A final comment: “Losing everything and finding everything is a classic principle of the spiritual life…. But not many authors of spiritual writings speak of losing one’s imagination in order to acquire a new one. Usually, they only say that we must lose, put aside, one’s imagination. Here, instead, a new imagination is found. We can understand this better today, in the wake of Vatican II, which affirms that all that is human is rendered Christian. Imagination is no longer considered as something that should be distanced from the ascetic life required by sanctity. We have been forerunners in these positions.”

And then he adds: “Also present here are the roots of a renewed and great Christian art.”

Therefore, a new art is coming to life among us. Or perhaps it has already begun. You will understand this from the experiences the artists will narrate.

At this point, what I wrote about the “Resurrection of Rome” comes to mind:

“We need to bring God back to life in us, then keep him alive, and overflow him onto others with bursts of Life that revive the dead.

And we need to keep him alive among us by loving one another (…).

Then everything changes, politics and art, education and religion, private life and recreation. Everything.”

Mary

The Focolare Movement has something to do with beauty also because it must in some way, reflect Mary, in its individuals and as a whole.

Mary is the tota pulchra, the all beautiful.
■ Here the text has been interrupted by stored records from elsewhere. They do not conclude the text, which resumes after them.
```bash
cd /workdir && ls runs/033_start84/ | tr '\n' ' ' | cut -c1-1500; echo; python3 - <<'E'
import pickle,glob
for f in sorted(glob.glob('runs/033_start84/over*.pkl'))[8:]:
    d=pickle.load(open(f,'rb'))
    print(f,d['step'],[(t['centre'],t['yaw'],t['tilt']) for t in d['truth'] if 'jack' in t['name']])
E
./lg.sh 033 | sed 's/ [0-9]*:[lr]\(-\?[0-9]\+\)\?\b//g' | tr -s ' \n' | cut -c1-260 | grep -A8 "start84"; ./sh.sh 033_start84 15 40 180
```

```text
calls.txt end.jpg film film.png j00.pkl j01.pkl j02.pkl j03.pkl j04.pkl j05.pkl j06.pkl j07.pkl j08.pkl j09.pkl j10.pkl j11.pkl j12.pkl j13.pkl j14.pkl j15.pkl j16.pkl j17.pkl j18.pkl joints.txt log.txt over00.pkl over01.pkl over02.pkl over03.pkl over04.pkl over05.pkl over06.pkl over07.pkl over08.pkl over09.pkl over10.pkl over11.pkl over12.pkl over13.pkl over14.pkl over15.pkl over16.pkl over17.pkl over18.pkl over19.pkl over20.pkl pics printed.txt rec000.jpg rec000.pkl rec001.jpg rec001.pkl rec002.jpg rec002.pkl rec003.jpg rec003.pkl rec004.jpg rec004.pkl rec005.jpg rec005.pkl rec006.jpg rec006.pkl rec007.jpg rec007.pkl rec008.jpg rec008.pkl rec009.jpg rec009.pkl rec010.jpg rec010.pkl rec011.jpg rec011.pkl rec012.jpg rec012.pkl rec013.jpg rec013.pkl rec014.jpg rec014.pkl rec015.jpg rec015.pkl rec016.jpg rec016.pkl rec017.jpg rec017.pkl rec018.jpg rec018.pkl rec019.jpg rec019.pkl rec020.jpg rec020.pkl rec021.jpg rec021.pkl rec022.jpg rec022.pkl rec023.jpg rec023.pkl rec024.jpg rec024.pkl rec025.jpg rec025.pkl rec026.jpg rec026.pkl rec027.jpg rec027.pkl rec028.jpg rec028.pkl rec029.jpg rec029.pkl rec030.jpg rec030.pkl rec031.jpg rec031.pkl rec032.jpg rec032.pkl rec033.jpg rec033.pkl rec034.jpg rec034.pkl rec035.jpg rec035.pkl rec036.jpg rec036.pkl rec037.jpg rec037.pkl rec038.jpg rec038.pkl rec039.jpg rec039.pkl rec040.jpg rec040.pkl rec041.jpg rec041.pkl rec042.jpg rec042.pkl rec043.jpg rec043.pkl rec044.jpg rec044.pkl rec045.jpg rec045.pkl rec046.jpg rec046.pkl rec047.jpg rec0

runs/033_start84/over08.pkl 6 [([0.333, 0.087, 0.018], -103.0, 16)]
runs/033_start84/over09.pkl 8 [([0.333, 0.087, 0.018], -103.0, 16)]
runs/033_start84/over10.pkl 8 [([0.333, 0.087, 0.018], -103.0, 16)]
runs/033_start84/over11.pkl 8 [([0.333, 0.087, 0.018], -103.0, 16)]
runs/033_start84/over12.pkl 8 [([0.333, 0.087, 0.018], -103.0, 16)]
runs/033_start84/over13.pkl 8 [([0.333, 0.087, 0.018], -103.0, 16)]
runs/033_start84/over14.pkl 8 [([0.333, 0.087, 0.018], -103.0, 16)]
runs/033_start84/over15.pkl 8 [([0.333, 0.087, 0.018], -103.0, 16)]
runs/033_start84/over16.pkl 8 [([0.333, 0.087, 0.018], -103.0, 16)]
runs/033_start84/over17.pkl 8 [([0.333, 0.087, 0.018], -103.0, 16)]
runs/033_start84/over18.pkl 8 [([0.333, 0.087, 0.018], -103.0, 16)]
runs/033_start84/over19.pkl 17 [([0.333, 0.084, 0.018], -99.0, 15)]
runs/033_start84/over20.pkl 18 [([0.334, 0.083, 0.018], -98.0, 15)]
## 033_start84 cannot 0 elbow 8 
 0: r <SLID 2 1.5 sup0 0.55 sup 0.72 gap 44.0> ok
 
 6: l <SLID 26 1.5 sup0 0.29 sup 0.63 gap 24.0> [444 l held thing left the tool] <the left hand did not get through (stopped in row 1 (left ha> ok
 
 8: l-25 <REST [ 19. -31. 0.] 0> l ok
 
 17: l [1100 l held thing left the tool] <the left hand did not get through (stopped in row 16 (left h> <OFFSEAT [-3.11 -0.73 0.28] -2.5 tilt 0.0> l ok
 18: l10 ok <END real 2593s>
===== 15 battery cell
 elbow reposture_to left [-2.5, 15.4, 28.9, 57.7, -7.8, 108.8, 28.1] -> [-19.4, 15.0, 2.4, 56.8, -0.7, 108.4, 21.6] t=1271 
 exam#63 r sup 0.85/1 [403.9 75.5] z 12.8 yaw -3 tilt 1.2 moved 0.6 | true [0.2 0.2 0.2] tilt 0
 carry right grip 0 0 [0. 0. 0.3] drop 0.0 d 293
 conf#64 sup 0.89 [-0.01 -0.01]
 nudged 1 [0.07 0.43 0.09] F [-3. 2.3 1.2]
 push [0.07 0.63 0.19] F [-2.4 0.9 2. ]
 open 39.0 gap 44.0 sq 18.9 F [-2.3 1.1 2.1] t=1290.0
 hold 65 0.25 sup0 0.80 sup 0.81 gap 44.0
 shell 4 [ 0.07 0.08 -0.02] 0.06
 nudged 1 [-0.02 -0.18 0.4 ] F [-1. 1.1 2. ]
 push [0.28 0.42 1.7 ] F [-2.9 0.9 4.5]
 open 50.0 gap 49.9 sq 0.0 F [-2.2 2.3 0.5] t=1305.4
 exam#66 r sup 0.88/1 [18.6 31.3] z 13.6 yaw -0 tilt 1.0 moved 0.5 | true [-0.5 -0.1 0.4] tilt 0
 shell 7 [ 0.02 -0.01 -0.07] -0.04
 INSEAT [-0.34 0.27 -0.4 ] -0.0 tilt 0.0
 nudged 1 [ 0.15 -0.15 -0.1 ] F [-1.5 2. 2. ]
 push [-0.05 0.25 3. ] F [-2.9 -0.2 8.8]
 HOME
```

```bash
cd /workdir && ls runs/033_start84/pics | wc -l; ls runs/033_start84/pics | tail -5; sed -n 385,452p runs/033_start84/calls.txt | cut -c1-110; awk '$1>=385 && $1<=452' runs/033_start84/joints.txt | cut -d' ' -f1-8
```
In fact, Mary is the fullest expression of the redemption accomplished by Christ. She is the creature in whom the image of the Creator shines forth in a unique way. For this reason, she is the object of the attention and admiration of artists who are particularly sensitive to beauty and to the attraction of the supernatural; she is therefore an inspiration for painting and sculpture, for music and literature…

In his “Paradise,” Dante says of her: “Look now upon the face which is most likened unto Christ”. Boccaccio sings to her: “You adorn heaven with your happy features.” And Petrarch: “Clothed with the sun, / crowned with the stars, so pleasing were you to the highest sun / that he hid his light in you.” Tasso sees her as the: “Star from which serene light is born, / light of the non created and highest Sun.”

May Mary, the all beautiful, envelop our artists with her splendor.

Let us conclude.

Every religious based Movement, like ours, that has made a mark on history, has expressed new forms of religious art. We truly hope that it will be so for ours as well, if it is true that it is a Work of God. And it is true. Recently the Pope inscribed the following words on my mind and heart: “Work of Mary?”, he said, “Work of God”.

Yours then is the honor and onus of being its artistic expression.